Mignon, P., La Passion du football (Odile Jacob, 1998), 287 pp., 130F., ISBN 2
7831 06110.
Ravenel, L., La Géographie du football en France (PUF, 1998). 143 pp.. 98F.,
ISBN 2 13 049403 X.
Academic interest in football is a relatively recent phenomenon in France but one
which has undoubtedly been given fresh impetus by the double success of the
1998 World Cup finals. Despite disquiet in certain quarters about the ticket
allocation, the organisation and running of the finals by the French hosts were
generally praiseworthy, presented a largely positive image of France to the world
and offered, according to Dauncey and Hare, 'a statement of national political
and economic self-confidence'.1 Also, of course, the fact that the host nation was
the ultimate winner of the tournament helped raise even further the profile of
football in France and guaranteed its place of pre-eminence in the growth area of
academic enquiry that is popular culture. The three works under review were, for
sound commercial reasons, all published in the period immediately before the
World Cup finals. Two of the texts are written by established scholars
(Bromberger and Mignon) whilst the third signals the entry into the field of a new
researcher (Ravenel). All three demonstrate not only the burgeoning of interest in
football in French academic circles but also the increasing diversification of the
study itself. In this sense, the French are, if a little belatedly, following the same
trajectory as their British homologues. Focusing initially on the historical aspects
of the sport's development and then on its 'hooligan' problem.2 French academics
arc now studying football from a multiplicity of perspectives and the three authors
under consideration here, an ethnologist, a sociologist and a geographer, are
amongst the foremost examples of this new, diverse and welcome trend.

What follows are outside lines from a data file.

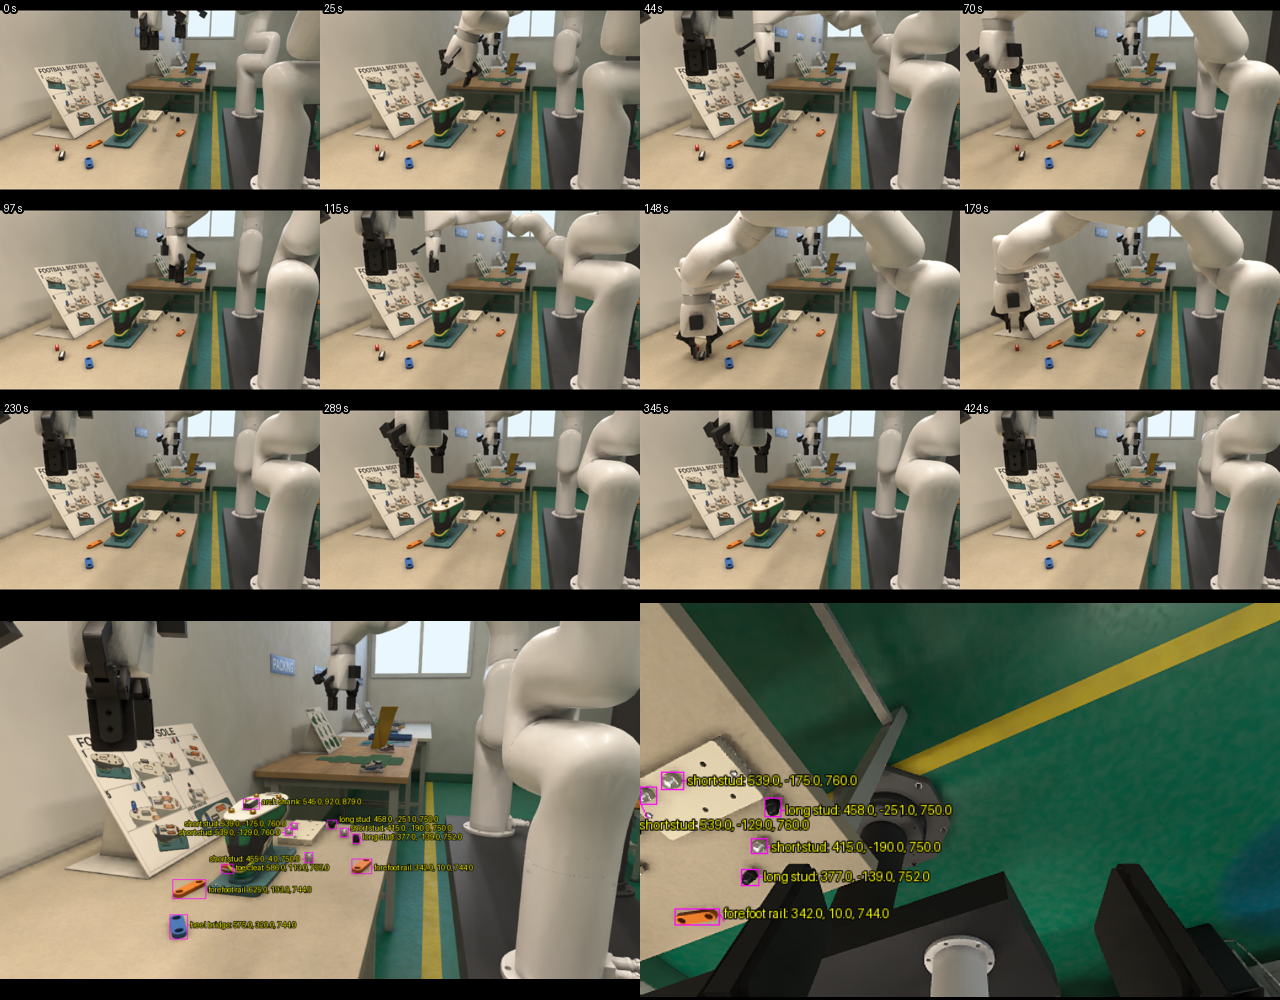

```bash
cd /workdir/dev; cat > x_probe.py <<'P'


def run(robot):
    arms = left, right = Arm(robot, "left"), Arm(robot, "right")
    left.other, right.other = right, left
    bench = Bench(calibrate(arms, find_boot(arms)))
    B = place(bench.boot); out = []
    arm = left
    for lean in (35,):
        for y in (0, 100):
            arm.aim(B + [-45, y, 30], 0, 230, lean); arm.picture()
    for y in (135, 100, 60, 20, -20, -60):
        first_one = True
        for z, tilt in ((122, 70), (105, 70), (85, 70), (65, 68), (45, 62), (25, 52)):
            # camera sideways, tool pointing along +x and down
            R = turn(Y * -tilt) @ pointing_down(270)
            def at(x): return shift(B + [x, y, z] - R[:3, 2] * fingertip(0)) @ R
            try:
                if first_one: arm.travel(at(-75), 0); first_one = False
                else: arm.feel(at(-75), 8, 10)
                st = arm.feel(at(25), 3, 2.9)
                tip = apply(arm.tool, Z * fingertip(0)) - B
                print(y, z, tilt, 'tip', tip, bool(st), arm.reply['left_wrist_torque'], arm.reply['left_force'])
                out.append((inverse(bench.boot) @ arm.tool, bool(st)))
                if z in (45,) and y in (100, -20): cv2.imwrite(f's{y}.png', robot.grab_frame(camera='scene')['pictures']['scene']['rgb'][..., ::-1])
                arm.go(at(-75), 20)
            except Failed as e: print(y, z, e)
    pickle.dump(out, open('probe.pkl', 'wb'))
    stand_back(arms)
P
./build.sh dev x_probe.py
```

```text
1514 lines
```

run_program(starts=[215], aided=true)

Professor of ethnology at Provence University, Christian Bromberger has applied
the rigorous methods of his discipline to the study of football supporters in
Marseille, Lens, Naples, Turin and Teheran. Football, la bagatelle la plus
sérieuse du monde repeats some information from the author's earlier,
ground-breaking Le Match de football1 but also usefully contains new
material, notably on Lens, and updated information on Marseille. Through
extensive fieldwork involving questionnaires, interviews, videos and
analyses of supporters' banners and chants, Bromberger seeks to
understand what makes a football match so captivating to watch and to
discuss. He concludes that the drama generated by what is essentially a
simple game arouses partisan passions which highlight the fundamental
issues of postmodern society: identity, gender and race. 'Telle est la leçon
surprenante que m'ont livrée des mois d'enquête passés debout dans les
tribunes', recounts Bromberger (p. 10) as he discovers that football is
'Une bagatelle pleine de sens, en somme' (p. 136). After dismissing in
chapter 1 those who fail to understand the full significance of football by
erroneously considering it variously as the opium of the masses, a
collective regression to savagery or the domain of only one social group,
Bromberger goes on to demonstrate, in the next two chapters, how
football reflects society's dominant values and structures. Of considerable
interest here is the exploration of the ways in which this sport is an arena for
the affirmation of national, regional and local identities. The well attested
rivalries between Marseille and Paris, and Lens and Lille are revisited but
with the added benefit of fresh data gathered from empirical fieldwork.
Similarly. French supporters' impressions of the style of play of their favourite
teams are recounted in an accessible way: Lensois, for instance, apparently
favour the virtues of solidarity, courage and hard work whilst Marseillais
see in their team's supposedly spectacular panache and virtuosity a
reflexion of their own beliefs about the identity of the city of Marseille itself.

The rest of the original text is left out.